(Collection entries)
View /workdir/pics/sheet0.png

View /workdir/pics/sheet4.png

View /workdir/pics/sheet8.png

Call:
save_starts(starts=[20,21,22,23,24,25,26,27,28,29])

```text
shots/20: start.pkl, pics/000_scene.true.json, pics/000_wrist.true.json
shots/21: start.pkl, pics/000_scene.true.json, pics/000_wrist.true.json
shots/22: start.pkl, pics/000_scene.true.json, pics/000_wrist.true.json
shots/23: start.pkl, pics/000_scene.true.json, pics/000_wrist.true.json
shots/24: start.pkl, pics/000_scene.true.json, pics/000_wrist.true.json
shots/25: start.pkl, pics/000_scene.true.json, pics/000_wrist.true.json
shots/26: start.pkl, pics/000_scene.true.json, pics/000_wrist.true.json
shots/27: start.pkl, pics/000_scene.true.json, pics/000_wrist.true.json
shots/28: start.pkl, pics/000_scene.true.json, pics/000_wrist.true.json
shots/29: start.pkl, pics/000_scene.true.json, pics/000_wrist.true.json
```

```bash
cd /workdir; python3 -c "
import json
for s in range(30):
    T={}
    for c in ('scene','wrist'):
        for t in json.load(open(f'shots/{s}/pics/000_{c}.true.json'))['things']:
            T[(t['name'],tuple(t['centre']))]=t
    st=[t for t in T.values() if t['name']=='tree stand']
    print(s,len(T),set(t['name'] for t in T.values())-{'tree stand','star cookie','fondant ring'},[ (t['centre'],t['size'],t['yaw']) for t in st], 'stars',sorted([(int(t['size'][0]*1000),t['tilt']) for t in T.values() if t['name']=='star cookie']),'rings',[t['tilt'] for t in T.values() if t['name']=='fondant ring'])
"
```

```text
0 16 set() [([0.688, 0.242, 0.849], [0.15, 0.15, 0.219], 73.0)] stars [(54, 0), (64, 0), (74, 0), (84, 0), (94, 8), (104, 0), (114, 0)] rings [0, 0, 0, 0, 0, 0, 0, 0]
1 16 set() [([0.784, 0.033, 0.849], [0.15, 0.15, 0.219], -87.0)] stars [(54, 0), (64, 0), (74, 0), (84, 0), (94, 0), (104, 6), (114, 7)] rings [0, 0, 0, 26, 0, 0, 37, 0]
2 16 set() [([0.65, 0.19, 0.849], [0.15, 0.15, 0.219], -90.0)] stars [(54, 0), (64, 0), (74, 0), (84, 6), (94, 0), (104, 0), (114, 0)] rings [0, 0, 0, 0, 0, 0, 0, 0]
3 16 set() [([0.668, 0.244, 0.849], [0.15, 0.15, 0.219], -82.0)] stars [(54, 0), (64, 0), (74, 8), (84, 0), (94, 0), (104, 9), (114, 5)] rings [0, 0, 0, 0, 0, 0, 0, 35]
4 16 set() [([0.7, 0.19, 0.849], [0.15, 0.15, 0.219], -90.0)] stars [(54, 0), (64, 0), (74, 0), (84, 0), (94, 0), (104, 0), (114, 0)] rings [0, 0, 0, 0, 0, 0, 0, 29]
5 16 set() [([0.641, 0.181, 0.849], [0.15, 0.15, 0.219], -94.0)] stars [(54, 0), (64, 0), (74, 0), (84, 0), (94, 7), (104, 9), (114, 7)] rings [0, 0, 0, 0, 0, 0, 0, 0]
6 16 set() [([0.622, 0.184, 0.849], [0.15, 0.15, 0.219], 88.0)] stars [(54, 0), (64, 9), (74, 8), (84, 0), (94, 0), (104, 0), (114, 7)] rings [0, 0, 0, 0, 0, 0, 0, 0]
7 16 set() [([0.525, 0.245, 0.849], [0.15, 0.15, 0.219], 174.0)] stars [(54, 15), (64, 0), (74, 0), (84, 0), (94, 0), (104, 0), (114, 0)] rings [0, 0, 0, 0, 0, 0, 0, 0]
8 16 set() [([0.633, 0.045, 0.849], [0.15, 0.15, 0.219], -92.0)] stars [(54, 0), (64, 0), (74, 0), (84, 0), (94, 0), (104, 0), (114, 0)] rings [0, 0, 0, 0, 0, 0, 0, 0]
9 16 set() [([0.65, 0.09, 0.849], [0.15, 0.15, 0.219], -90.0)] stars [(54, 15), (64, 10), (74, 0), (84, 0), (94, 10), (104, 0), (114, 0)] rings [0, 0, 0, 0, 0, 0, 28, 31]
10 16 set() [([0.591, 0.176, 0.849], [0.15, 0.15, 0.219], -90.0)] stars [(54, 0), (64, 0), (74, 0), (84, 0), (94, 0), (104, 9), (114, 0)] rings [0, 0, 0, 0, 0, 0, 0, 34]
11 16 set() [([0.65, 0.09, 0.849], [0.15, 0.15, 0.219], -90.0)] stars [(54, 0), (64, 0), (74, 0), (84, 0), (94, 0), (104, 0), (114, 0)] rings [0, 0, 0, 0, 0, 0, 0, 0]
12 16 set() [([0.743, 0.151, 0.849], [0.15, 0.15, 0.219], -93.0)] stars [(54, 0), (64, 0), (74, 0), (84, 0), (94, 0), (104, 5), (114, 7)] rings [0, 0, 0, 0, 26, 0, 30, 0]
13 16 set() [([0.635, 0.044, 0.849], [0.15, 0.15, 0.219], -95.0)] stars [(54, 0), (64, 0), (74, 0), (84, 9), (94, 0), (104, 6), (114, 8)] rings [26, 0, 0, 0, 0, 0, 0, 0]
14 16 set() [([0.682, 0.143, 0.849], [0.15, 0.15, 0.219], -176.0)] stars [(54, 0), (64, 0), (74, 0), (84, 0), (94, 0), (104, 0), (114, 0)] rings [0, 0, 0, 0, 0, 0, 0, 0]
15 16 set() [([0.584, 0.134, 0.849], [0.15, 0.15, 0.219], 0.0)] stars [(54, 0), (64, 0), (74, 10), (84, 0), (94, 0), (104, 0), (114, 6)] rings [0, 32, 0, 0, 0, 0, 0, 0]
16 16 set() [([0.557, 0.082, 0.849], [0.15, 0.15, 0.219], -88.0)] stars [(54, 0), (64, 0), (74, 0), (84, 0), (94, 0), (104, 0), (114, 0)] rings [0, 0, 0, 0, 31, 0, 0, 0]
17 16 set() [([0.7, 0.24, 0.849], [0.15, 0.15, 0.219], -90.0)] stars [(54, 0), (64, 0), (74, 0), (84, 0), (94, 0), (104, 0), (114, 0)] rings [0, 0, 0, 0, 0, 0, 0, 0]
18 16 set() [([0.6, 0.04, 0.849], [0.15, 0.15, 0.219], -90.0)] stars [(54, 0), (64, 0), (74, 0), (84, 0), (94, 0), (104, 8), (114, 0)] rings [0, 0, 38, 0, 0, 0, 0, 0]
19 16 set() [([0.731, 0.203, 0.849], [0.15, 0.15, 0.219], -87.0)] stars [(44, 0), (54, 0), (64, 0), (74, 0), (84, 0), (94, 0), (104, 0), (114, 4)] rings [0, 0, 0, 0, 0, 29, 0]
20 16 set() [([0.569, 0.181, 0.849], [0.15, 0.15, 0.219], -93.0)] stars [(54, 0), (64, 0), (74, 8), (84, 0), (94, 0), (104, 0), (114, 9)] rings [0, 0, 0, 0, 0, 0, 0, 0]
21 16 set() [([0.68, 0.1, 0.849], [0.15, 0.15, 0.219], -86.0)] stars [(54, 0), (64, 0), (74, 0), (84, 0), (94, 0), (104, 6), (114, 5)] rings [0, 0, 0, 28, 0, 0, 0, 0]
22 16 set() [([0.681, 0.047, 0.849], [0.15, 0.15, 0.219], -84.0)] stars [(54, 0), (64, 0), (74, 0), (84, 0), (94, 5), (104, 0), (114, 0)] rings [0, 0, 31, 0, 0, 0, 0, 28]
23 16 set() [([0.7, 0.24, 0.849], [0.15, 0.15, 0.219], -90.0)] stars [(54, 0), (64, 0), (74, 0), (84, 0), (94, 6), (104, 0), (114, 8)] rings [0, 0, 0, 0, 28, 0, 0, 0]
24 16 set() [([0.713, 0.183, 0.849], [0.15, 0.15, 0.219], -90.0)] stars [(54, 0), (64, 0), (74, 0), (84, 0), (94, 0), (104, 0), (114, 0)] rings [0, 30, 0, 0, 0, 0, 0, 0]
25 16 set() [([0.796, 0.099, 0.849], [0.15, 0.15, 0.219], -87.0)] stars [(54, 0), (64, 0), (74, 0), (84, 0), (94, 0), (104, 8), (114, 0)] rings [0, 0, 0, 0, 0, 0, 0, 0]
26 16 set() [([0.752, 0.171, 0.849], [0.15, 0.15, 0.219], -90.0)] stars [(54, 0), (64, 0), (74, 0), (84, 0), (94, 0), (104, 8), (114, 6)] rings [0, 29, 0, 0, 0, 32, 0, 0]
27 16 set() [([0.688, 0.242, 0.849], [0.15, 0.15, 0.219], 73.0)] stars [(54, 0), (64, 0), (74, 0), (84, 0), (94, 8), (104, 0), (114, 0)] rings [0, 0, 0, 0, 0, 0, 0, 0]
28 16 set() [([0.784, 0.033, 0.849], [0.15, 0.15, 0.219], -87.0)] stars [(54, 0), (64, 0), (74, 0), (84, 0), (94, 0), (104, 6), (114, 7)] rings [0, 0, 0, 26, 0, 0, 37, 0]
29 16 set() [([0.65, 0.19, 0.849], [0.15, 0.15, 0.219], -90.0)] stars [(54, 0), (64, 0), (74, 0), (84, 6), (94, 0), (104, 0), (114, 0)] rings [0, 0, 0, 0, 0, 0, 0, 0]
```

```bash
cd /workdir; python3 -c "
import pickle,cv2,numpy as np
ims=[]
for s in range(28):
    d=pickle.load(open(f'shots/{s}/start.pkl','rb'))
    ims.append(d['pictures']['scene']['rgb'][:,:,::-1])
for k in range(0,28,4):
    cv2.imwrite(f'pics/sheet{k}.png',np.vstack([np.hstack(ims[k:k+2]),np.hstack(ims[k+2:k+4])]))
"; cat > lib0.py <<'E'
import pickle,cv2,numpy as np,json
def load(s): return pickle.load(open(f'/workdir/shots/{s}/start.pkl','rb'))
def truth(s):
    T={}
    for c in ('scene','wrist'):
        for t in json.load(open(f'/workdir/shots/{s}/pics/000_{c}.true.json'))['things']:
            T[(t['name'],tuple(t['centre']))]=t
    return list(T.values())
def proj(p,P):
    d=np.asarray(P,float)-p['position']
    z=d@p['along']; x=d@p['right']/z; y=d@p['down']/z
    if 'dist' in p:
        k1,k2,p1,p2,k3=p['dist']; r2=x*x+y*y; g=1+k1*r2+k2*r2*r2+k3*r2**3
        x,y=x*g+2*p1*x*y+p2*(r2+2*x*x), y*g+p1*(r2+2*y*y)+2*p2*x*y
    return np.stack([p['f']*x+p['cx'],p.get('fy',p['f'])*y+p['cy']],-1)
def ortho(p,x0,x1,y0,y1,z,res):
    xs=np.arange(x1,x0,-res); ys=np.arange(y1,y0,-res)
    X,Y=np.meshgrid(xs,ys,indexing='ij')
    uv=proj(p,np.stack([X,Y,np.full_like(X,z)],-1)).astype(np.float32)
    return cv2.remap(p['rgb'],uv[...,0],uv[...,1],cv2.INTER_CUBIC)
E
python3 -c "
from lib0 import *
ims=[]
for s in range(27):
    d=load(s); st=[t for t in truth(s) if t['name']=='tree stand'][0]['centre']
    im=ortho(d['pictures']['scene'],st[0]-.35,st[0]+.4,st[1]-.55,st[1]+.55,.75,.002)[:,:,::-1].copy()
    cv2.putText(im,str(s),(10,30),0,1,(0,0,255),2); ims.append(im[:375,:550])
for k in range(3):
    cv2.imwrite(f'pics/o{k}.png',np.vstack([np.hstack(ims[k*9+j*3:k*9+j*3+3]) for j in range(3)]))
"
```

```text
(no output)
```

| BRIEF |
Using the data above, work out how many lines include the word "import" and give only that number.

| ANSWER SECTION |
4